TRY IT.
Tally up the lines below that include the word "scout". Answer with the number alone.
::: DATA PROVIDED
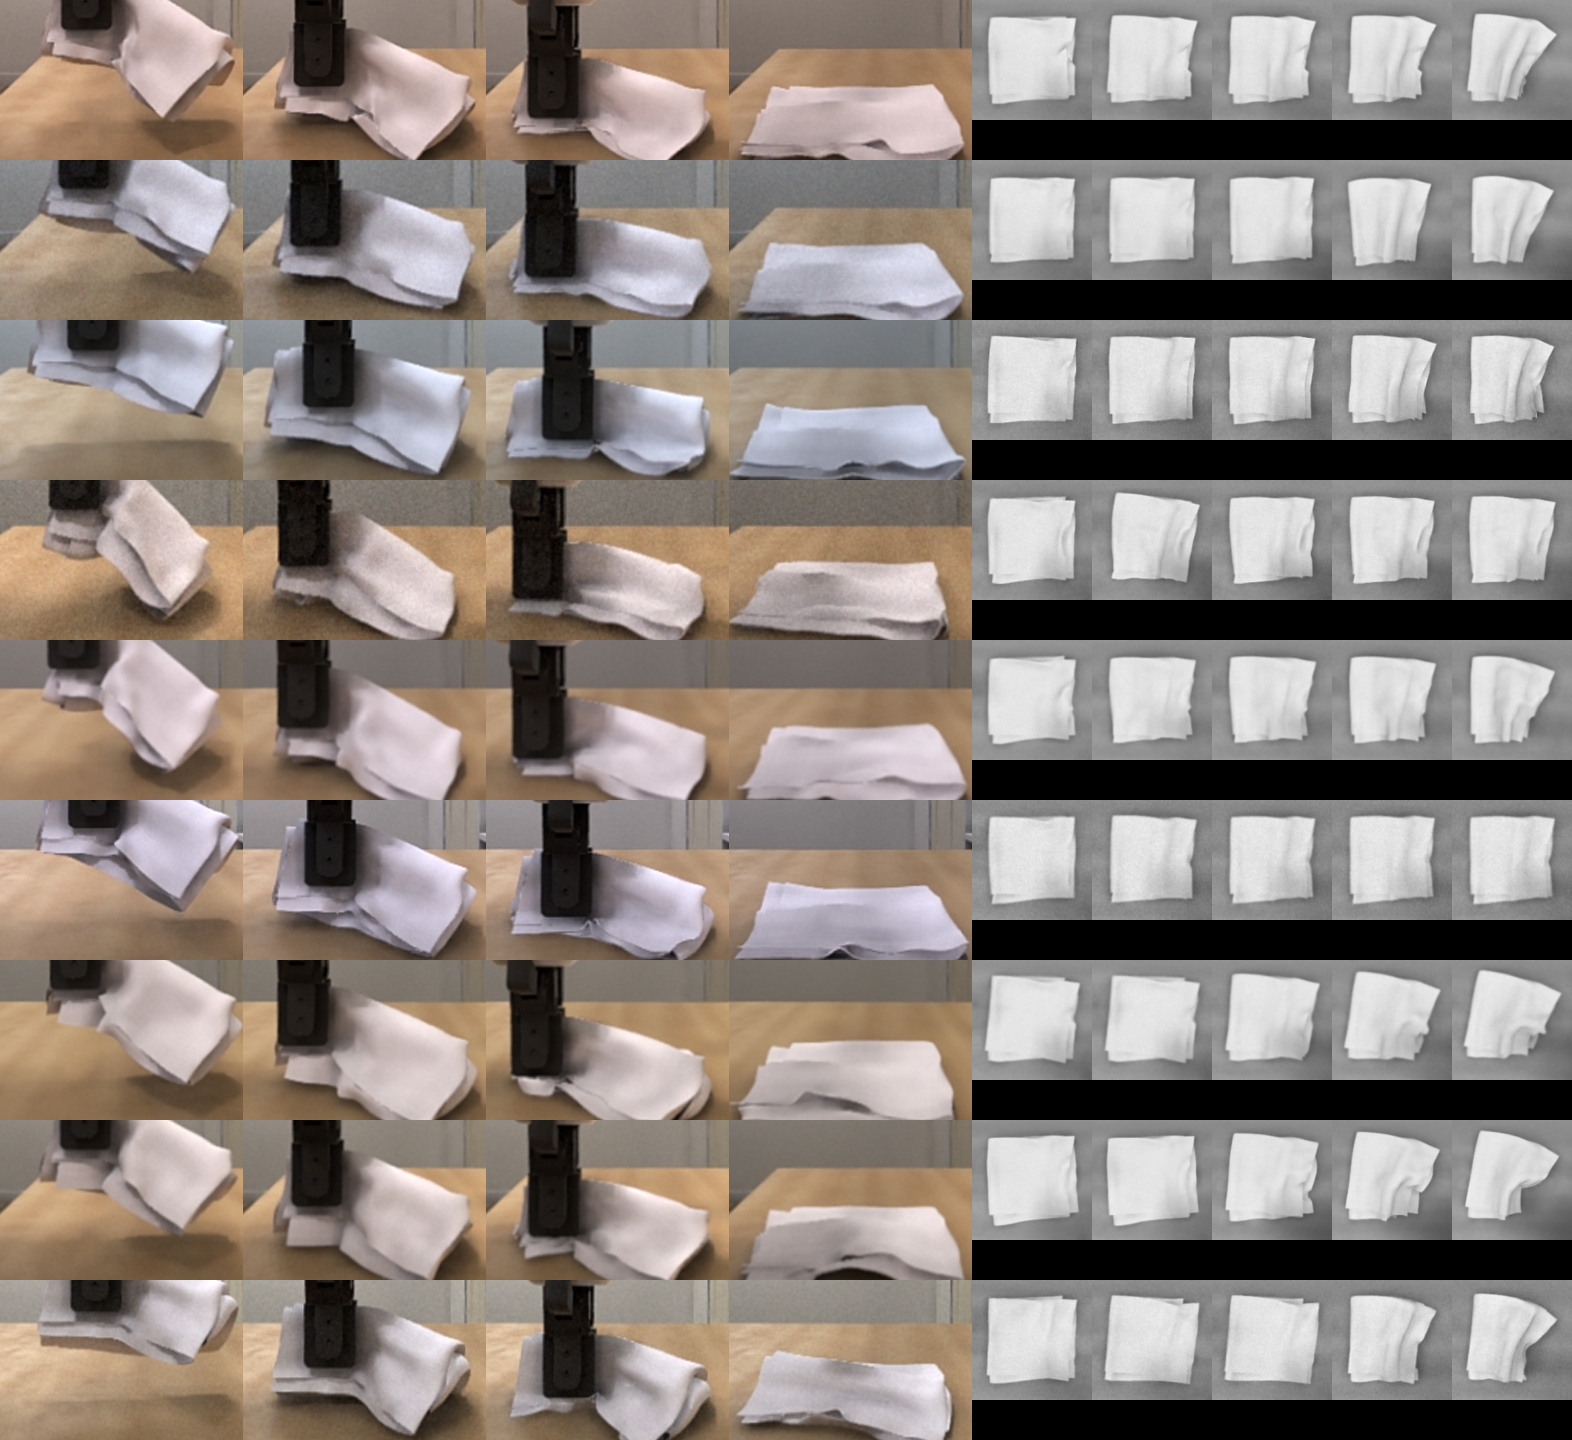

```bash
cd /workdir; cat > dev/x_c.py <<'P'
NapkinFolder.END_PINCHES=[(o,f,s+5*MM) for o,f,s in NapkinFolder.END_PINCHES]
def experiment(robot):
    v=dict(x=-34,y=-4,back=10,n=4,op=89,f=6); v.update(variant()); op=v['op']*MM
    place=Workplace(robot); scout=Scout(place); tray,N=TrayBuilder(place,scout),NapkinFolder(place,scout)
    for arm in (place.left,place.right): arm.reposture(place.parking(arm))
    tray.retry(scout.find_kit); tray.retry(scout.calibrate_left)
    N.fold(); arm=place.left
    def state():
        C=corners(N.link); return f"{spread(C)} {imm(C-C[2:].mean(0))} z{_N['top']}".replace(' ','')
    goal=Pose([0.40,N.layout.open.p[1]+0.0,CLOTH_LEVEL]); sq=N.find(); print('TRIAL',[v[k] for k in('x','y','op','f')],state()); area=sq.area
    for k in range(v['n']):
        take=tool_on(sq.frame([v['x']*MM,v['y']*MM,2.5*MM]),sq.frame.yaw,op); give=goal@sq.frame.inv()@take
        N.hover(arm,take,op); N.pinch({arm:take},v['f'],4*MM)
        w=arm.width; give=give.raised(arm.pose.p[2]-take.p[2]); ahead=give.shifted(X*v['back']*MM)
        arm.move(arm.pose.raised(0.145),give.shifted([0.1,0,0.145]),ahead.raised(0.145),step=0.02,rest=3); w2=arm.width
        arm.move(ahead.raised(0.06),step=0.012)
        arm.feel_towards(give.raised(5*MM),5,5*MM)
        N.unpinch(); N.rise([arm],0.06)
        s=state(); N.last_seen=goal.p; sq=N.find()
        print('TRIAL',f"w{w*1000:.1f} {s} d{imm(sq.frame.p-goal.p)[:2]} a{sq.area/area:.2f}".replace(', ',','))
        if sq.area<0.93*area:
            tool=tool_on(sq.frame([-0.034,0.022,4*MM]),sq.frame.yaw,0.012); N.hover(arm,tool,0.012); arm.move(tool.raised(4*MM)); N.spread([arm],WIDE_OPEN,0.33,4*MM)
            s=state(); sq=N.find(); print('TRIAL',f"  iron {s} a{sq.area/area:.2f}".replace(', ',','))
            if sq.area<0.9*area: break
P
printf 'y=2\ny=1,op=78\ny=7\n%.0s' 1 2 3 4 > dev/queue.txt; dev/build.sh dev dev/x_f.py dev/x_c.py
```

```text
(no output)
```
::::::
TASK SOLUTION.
2